Commentary

Rescuing Reno the 80 Year Old Lobster From the Desert

Thursday, 07 May, 2009

Commentary by Captain Paul Watson 

As fortune would have it, an opportunity fell into my hands yesterday to celebrate the passage of the European Bill to Ban Seal Products.

The Canadian sealers are always harping on about why we only protect the cute and the pretty animals. They conveniently ignore our campaigns to protect sharks, cod, sea cucumbers and, well, lobsters. They tend to see what they want to see to fit into their propaganda of what a baby seal protector should be in their eyes.

And so yesterday, I received a message on MySpace from a kind woman who directed my attention to an 80-year-old lobster being held on death row in a tank at Butcher Boy Meat and Deli in Reno, Nevada of all places.

Apparently this 12-pound lobster was in a shipment of normal size lobsters received by the Deli and stood out from the crowd.

And I thought well, here's a chance to return a gift to the sea in appreciation for the incredible victory over the horrific Canadian seal slaughter by the passage of the Bill by the European Union to ban seal products.

And what better way to do it than to rescue an animal that the sealers consider ugly and who they believe we don't care about because they think it's ugly.

 

I don't think they are ugly. In fact, I happen to think that they are ruggedly good looking.

Lobsters and I go a long way back. I was raised in the lobster fishing town of St. Andrews By the Sea on the shores of the Passamaquoddy Bay in the Canadian Province of New Brunswick. I actually had two pet lobsters when I was a kid, who I named them Flounderface and Bugeye. I had them for a few weeks and eventually let them go when my father made threats about dropping them in the cooking pot.

I admit to eating lobsters as a kid. You could always tell the poor kids in my town. We were the ones who took the lobster sandwiches to school on homemade bread desperately trying to trade them, without much luck for exotic baloney on Wonder bread. I haven't eaten a lobster for decades and regret those that I did, so this release is also my way of repenting for the culinary sins of my childhood.

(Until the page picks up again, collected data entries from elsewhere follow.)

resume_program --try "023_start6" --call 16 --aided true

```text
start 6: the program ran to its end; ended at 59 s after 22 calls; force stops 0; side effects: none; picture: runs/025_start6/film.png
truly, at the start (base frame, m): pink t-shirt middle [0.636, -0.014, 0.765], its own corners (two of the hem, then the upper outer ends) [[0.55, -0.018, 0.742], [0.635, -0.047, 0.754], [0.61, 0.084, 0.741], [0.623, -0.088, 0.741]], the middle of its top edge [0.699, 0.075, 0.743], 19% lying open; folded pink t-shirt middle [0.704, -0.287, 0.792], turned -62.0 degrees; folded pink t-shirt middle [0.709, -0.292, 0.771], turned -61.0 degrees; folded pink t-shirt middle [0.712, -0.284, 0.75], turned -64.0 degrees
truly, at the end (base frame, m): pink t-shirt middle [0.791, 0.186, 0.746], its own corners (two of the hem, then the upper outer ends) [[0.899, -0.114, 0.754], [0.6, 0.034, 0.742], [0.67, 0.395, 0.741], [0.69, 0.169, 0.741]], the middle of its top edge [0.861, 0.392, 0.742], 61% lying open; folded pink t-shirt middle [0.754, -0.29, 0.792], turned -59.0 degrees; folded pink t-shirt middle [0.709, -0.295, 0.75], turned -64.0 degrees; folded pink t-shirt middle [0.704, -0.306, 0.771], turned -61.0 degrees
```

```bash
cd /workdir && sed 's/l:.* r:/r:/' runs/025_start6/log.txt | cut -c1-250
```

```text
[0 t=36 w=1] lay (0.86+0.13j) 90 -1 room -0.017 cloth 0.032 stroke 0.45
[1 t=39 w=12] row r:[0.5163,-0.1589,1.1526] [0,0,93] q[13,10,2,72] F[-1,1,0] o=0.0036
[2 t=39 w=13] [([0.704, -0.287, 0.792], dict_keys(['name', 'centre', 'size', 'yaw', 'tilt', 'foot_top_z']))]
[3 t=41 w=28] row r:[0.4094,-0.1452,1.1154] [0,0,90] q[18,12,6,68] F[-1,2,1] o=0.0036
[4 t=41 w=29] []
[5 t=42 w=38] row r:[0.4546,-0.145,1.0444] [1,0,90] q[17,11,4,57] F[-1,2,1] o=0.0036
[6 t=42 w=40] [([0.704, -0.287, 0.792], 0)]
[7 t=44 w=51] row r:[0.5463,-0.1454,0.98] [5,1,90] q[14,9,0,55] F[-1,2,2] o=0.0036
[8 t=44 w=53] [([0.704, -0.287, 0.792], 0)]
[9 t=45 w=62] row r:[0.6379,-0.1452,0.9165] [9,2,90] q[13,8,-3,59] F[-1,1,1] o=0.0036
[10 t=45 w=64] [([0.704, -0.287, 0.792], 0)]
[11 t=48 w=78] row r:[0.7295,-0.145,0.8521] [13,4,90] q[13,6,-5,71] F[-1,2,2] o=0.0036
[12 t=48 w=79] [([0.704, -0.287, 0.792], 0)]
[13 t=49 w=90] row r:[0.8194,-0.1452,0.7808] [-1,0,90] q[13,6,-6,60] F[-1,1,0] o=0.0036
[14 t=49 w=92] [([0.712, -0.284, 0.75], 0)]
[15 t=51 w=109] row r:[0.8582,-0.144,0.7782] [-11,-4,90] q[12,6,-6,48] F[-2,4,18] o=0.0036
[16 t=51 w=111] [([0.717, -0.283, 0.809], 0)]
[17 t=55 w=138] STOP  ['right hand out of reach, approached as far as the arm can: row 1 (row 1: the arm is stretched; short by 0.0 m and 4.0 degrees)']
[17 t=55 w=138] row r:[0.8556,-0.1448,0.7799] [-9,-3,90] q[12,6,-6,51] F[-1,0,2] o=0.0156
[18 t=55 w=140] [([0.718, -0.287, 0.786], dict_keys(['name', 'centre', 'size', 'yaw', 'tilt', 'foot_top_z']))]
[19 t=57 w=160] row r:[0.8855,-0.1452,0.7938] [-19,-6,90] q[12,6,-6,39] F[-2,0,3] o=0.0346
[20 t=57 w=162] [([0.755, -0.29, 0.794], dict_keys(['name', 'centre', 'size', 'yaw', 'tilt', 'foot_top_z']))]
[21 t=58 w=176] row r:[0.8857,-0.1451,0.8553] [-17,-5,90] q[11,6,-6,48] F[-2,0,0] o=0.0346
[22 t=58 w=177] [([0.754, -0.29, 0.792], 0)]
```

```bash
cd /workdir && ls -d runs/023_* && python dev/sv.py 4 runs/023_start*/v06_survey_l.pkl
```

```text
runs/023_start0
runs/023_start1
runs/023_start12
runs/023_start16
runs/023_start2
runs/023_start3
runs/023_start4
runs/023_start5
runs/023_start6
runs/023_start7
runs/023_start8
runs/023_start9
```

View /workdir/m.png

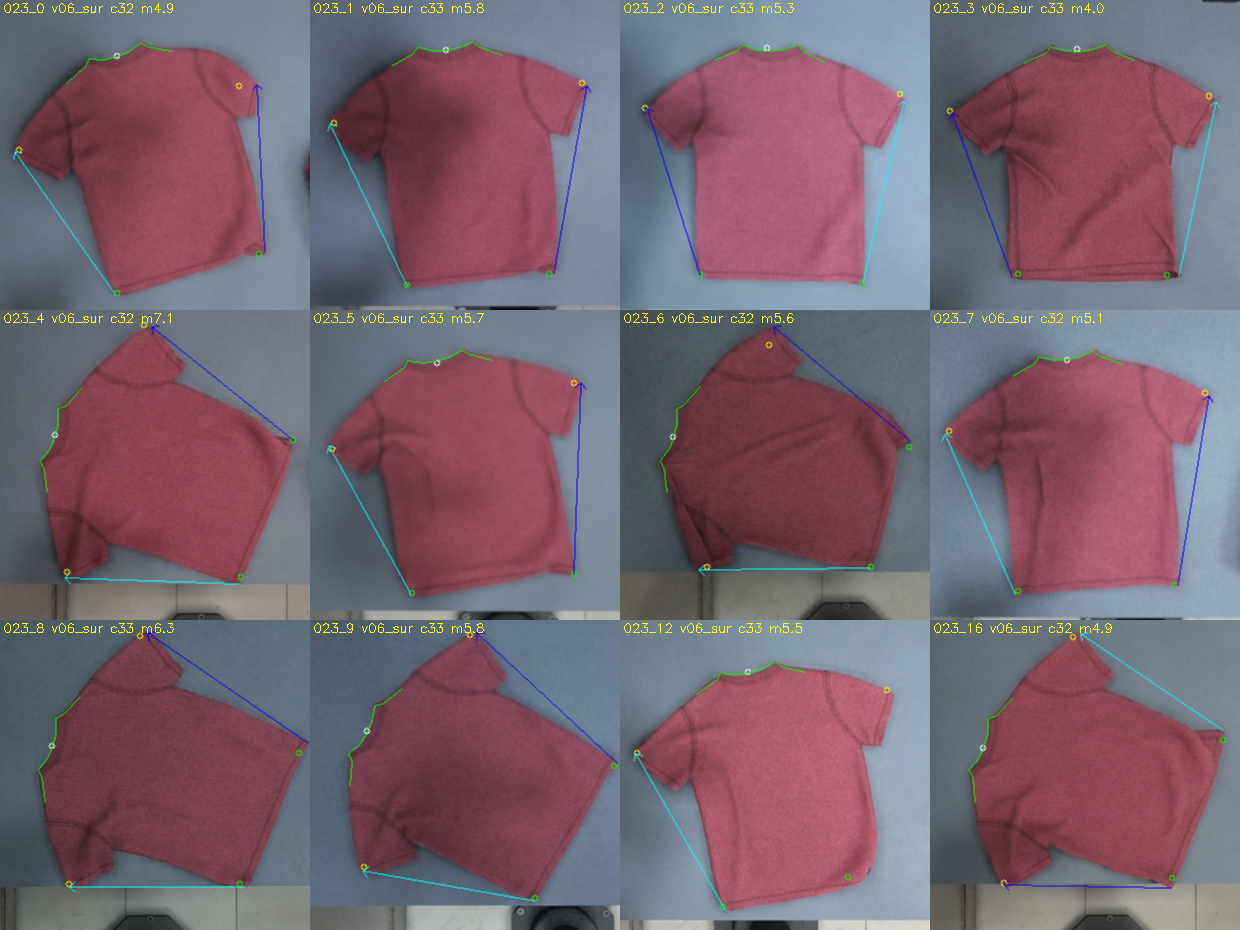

I watched the steady decline of these fascinating creatures that can live up to a century and half. It's rare to find any elders these days. Most lobsters barely reach the age of sexual maturity around seven years of age before being captured in a trap and tossed into a pot to be boiled alive.

Imagine living 80 years in the ocean just to end up in some Casino buffet in Reno, Nevada as status food for people in the desert.

I knew as soon as I heard about it that I had to get this guy out of the tank and back to Maine where he came from.

So I bought him yesterday and not with Sea Shepherd money sent to save whales. No, I bought him myself. He wasn't cheap at $23 per pound and at 12 pounds that was $277.

It's not going to be cheap to fly to Reno to get him and to ship him as fast as possible by Fed Ex to Maine where he will be released, hopefully into a marine sanctuary and hopefully far away from the minefield of lobster traps that can make life for a lobster in Maine very short.

But I figured this guy must be pretty damn smart to have avoided the traps for 80 years and he fell into the last one by just sheer bad luck. I'm hoping he won't make that mistake again.

(If anyone wants to help adopt Reno the Lobster - send a donation to Sea Shepherd at P.O. Box 2616, Friday Harbor, WA, 98250.) I'll send you a certificate of adoption for Reno the Rescued Nevada Lobster. And your money won't actually go to repay me for buying Reno, that's my donation but I will put it towards our campaign to save that other unattractive (to some) sea-animal - the shark. So adopt Reno and help save sharks and your donation will be tax deductible.

Today I'm off to Reno, Nevada and I'll keep you all posted on the Rescue of Reno from a boiling death in the desert of Nevada and his excellent adventure back home to Maine.